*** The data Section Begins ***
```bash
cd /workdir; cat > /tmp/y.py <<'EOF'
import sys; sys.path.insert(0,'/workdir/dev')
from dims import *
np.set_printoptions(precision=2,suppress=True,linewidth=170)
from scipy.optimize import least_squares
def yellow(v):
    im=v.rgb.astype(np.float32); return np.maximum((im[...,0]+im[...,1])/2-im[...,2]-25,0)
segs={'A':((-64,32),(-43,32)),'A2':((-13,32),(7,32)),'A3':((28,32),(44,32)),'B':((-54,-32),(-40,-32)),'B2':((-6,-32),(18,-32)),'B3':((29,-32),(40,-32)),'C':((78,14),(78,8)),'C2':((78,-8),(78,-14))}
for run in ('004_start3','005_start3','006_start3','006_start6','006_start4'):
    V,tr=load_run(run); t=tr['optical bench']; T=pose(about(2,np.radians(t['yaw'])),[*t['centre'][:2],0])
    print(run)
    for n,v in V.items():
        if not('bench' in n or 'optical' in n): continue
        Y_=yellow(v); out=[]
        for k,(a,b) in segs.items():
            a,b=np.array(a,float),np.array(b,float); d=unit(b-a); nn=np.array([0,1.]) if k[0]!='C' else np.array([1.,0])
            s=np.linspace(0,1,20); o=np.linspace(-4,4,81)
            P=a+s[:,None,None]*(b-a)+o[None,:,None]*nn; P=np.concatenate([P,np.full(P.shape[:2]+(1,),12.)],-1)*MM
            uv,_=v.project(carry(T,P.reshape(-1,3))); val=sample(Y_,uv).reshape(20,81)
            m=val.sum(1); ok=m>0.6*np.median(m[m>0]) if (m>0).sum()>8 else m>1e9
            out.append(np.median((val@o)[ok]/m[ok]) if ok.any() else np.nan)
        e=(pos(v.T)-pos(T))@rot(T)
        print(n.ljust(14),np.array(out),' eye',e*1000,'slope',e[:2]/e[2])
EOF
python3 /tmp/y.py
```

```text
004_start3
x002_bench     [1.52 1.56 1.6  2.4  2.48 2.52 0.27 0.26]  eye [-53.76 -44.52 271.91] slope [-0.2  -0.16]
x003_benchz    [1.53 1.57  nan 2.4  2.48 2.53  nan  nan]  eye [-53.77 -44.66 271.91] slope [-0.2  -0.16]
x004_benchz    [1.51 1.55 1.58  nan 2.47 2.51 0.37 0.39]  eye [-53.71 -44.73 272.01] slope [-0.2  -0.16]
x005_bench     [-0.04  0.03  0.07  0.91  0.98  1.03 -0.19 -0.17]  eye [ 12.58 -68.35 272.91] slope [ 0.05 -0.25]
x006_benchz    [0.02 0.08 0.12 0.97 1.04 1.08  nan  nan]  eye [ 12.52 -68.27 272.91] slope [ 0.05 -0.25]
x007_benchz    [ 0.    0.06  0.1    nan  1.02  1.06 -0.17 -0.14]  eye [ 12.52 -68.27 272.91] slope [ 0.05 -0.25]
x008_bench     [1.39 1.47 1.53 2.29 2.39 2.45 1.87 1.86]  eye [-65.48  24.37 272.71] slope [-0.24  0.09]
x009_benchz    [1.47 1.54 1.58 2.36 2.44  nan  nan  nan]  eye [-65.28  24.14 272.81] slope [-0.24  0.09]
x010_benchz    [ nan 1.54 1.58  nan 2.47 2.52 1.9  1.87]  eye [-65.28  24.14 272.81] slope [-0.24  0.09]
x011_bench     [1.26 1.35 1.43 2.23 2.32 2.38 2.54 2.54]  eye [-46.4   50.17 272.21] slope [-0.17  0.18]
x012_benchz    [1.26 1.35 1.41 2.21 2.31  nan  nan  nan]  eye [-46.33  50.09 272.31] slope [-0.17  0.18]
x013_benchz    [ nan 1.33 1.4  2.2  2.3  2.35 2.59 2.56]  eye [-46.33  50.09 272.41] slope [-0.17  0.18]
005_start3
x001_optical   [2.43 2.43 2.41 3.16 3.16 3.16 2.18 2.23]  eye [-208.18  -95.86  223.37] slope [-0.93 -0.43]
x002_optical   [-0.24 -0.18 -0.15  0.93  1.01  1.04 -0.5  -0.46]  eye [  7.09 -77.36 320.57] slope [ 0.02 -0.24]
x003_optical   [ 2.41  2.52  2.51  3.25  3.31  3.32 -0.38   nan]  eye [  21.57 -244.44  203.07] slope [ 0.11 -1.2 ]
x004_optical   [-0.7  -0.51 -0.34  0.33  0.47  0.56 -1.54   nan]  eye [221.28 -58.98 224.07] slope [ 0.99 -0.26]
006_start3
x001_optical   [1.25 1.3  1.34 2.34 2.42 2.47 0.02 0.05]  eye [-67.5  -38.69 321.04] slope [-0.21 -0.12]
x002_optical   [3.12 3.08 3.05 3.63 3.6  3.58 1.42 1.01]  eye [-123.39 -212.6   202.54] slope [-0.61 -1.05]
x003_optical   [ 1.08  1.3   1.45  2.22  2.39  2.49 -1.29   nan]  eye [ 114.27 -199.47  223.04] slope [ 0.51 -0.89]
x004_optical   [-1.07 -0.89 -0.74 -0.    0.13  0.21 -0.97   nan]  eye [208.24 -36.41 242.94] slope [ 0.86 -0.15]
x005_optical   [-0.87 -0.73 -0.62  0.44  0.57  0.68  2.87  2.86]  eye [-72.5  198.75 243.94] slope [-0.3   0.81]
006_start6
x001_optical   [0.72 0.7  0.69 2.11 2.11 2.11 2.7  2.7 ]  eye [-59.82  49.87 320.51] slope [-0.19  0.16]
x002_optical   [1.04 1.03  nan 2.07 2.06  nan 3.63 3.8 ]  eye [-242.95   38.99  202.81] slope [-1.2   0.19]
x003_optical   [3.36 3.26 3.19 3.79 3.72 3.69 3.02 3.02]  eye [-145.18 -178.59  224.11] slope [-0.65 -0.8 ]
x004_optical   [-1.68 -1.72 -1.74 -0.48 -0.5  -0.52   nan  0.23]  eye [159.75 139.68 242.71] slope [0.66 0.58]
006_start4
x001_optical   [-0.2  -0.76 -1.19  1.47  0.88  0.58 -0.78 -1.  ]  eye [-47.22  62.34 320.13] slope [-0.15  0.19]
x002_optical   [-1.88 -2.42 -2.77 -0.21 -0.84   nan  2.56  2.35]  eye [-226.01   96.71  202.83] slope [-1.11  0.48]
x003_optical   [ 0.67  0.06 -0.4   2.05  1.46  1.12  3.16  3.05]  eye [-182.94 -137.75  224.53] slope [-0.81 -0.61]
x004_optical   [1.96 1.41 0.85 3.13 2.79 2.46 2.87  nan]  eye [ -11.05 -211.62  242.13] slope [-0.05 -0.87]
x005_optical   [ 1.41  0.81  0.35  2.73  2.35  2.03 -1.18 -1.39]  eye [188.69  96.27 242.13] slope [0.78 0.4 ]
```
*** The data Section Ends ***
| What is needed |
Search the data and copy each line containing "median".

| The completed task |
            m=val.sum(1); ok=m>0.6*np.median(m[m>0]) if (m>0).sum()>8 else m>1e9
            out.append(np.median((val@o)[ok]/m[ok]) if ok.any() else np.nan)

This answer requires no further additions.